In another single institution study, one-third of 97 patients were monitored for ≥3 months before beginning systemic therapy [41]. Among patients who underwent initial observation, median time to initial treatment was 12 months (range 4 to 128 months). 

In a population-based study, 17 percent of patients were managed with observation alone for ≥3 months [42]. Among the observation-only patients, 80 percent were monitored expectantly for ≥1 year and 13 percent were observed for >5 years; median time to first treatment was 35 months (range 5-79 months). More than two-thirds of observed patients had nodal presentations.
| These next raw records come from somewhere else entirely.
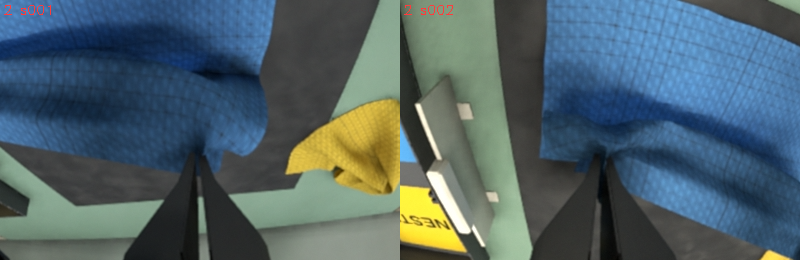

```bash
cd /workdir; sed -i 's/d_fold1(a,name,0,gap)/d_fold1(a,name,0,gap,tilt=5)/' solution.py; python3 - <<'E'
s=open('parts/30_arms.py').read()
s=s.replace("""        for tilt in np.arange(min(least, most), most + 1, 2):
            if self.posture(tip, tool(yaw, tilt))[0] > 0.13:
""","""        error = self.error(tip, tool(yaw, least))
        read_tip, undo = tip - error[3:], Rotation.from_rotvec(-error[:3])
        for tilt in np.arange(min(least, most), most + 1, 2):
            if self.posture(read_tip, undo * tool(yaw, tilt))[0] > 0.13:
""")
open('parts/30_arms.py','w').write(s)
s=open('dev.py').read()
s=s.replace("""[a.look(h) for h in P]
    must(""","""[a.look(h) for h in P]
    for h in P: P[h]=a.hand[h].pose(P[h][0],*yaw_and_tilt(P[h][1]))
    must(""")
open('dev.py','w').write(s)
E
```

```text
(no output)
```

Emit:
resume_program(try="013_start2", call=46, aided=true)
Median OS was longer in the observation group compared with the early treatment group (72 versus 53 months), but multivariable analysis reported that treatment was not associated with improved OS.

Initial observation (ie, treatment deferred >90 days from diagnosis) was used for 6 percent of 8029 patients in the US National Cancer Database; median time to initial treatment was 121 days (range, 91 to 1153 days) [43]. Patients who deferred therapy were more likely to have stage I or II disease or extranodal involvement, and they were less likely to have B symptoms. Another population-based study reported initial observation in 2.4 percent of 1389 patients with MCL [31].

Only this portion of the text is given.